L. française reçue 28.  >
De Jacques Péricard,
le 10 mars 1657

Monsieur, [a][1][2]

Votre montre [1] et votre réputation, qui m’est connue de longue main par le récit des plus savants du royaume, fait que je recherche avec passion l’honneur de votre connaissance ; et je l’ambitionne d’autant plus volontiers que Monsieur Le Clerc, [2][3] mon compatriote, me fait espérer que vous aurez assez de bonté pour ne me point refuser cette grâce dont il m’a fait lui-même l’ouverture, sur ce que les jours passés, m’ayant rencontré dans ma chambre, que je lisais le traité de Tertullien [4] de Pallio, noté par M. de Saumaise, [3][5] je lui reconnus, [4] comme je vous avoue ingénument, que j’avais lu plusieurs fois cet auteur avec les commentaires de ceux qui jusqu’ici y ont travaillé, mais que je n’avais trouvé personne qui pénétrât dans le sens de cet auteur, qui pourtant affecte beaucoup d’obscurités, [5] mais particulièrement dans ce traité, que j’ai lu et relu avec beaucoup de plaisir pendant le relâche que me donnent les vacances que nous avons entre deux semestres. Mais comme j’ai reconnu que M. de Saumaise marque avoir travaillé sur beaucoup de traités de Tertullien, [6] et que je doute si la mort de l’auteur n’a point dérobé au public ses beaux ouvrages. Monsieur Le Clerc m’a assuré que vous me direz mieux que personne tous les ouvrages qu’il a faits, tant sur le Tertullien que sur les autres. Ce que j’ai déjà lu venant de sa main me fait naître une extrême passion de voir le reste. Faites-moi donc la grâce, s’il vous plaît, Monsieur, de me mander les ouvrages qu’il a faits, si c’est à Paris ou à Amsterdam qu’on les trouve, et combien ils coûtent. Vous pardonnerez au zèle que j’ai d’apprendre quelque chose ; et si par votre moyen, je puis découvrir où sont ses ouvrages, je dirai que je vous en suis et veux être toute ma vie redevable comme à celui que j’honore très parfaitement, et à qui je demande la grâce de me dire et de prendre la qualité de, Monsieur, votre très humble et très obéissant serviteur,

Péricard, conseiller au parlement de Metz.

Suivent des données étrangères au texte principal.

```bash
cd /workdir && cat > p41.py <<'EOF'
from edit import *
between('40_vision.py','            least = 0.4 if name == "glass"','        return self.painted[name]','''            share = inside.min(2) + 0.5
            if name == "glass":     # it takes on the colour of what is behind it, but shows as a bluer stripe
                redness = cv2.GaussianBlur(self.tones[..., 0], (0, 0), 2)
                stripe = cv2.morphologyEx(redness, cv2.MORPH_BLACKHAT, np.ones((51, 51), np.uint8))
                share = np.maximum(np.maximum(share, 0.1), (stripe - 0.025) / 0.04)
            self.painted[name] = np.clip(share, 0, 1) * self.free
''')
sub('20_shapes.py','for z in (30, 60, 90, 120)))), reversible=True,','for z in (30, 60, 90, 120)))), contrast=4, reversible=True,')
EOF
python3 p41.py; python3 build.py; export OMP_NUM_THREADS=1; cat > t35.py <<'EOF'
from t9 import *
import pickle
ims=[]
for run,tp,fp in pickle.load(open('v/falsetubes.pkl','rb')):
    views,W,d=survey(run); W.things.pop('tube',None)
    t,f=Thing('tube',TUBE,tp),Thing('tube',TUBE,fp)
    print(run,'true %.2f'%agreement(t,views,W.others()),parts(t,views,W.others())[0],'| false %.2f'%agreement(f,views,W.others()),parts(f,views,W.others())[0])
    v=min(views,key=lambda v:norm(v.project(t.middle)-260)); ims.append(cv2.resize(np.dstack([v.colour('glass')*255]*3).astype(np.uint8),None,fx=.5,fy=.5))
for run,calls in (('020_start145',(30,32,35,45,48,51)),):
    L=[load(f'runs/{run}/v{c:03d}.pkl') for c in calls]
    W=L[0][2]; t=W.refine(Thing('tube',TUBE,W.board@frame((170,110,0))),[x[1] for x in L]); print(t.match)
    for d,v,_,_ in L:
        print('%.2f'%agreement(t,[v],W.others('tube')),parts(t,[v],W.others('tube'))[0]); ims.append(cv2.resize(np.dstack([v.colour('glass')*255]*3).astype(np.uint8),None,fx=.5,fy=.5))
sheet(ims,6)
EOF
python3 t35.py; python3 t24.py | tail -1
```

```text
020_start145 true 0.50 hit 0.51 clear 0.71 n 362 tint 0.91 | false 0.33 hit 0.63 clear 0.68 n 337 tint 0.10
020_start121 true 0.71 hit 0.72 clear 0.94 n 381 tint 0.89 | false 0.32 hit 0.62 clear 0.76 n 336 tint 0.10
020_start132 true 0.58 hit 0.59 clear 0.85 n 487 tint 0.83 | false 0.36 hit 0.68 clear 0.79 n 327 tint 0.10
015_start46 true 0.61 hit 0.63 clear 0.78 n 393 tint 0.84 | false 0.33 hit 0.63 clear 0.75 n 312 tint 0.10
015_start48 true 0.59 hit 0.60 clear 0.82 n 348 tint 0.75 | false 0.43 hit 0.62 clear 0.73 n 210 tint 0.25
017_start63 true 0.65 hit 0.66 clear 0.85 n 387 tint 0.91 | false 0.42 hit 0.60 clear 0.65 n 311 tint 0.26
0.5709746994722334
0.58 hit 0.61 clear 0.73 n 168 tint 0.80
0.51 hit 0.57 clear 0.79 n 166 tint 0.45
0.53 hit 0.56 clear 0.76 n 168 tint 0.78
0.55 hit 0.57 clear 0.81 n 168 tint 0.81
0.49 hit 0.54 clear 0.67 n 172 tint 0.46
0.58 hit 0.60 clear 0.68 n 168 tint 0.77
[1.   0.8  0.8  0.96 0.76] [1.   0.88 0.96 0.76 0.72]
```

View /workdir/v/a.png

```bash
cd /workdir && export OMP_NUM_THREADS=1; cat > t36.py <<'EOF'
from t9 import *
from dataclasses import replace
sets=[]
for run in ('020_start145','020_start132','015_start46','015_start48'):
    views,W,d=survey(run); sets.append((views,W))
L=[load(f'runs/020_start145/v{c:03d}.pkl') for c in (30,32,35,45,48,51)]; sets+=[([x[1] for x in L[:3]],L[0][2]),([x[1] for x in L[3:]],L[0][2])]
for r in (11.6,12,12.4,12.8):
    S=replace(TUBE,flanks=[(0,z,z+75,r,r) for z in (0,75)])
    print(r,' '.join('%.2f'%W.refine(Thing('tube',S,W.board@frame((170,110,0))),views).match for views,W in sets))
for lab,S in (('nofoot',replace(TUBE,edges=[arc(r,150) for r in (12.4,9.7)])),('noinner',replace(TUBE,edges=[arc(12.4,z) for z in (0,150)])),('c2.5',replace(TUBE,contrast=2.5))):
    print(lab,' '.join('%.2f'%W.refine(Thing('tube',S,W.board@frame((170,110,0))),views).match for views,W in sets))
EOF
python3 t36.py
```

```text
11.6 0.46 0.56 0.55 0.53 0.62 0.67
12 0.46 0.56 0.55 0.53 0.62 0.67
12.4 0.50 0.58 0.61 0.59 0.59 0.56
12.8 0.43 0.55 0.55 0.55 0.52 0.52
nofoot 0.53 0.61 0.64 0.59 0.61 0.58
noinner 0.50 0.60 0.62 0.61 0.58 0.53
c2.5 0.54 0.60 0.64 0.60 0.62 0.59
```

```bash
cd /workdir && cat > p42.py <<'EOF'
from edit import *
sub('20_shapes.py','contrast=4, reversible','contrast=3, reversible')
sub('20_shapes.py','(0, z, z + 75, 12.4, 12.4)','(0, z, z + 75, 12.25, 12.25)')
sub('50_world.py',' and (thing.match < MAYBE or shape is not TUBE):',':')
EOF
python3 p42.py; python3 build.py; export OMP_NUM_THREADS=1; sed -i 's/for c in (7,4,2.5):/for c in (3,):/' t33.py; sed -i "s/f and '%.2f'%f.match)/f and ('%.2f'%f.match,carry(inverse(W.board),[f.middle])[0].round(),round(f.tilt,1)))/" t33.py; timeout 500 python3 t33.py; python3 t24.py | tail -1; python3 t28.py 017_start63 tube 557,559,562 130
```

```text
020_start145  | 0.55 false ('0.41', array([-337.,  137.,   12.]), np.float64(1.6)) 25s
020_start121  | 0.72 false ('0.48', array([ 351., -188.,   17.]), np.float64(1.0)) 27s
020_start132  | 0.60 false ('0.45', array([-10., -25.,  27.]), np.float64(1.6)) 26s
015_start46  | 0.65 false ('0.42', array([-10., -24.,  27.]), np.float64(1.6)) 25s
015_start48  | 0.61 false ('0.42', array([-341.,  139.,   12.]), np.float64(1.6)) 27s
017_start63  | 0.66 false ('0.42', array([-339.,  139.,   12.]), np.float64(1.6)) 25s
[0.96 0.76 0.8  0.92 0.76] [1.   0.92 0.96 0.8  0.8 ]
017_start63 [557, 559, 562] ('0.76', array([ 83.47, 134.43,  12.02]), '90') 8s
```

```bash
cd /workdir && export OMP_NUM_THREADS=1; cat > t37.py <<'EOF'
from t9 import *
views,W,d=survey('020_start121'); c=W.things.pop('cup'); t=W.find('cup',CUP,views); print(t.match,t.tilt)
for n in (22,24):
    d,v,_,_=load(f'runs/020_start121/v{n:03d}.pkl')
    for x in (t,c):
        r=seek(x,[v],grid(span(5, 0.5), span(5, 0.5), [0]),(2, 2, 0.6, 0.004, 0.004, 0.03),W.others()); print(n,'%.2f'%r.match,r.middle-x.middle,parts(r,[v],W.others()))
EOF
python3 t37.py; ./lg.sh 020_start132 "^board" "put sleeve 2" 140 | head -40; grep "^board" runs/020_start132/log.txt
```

De Toul, [6] ce 10e de mars 1657.


a.

Lettre autographe de Jacques Péricard « À Monsieur/ Monsieur Patin,/ médecin en la Faculté de Paris./ À Paris » : ms BIU Santé no 2007, fo 338 ro‑339 vo.

1.

Montre : mine, allure, « ce qui est exposé aux yeux, et qui paraît à découvert » (Furetière).

2.

Le Clerc, médecin de Toul (de prénom inconnu), dont on a deux lettres à Guy Patin (11 mars et 13 juin 1657).

3.

Q. Sept. Florentis Tertulliani liber de Pallio. Claudius Salmasius ante mortem recensuit, explicavit, notis illustravit. Accedit vera ad vivum ejusdem effigies [Le Manteau de Tertullien. Avant sa mort, Claude i Saumaise l’a recensé, expliqué et enrichi de notes. On a ajouté son véritable portrait, pris sur le vif] (Leyde, Jean Maire, 1656, in‑12) ; v. notule {a}, note [9], lettre 119, pour la première édition de Paris, 1622).

4.

Reconnus : révélai.

5.

Dans l’épître dédicatoire de son De Pallio, adressée à son père, Bénigne Saumaise (in suprema Divionensi Curia Regis Consiliario [conseiller du roi en la Grand’Chambre de Dijon]), datée de Paris le 7 avril 1622, Claude i Saumaise insiste sur les âpretés du style de Tertullien (v. note [19], lettre 119) :

Opus est, ut scis, auctoris difficilis et obscuri, longe dificillimum et obscurissimum. […] Tertullianus cæcis hujus Pallii ambagibus mentem suam ubique infuscavit et operuit. Ad hæc tam densis archaismis et hellenismis, et vocibus quoque mere Græcis, nec Latini textoris pectine percussis, hoc opus intexuit, ut Græcum plane habitum facile inde possis agnoscere. Tam crebris tamen idem raræ ac reconditæ doctrinæ notis, quasi quibusdam purpuræ clavis, aut auri patagiis hunc eumdem habitum insignivit, ut non vile nudipedis ac sordentis philosophi palliolum, sed aut consulis triumphantis, aut pontificis ad ostensionem ornati pompaticum amictum detexere voluisse videatur.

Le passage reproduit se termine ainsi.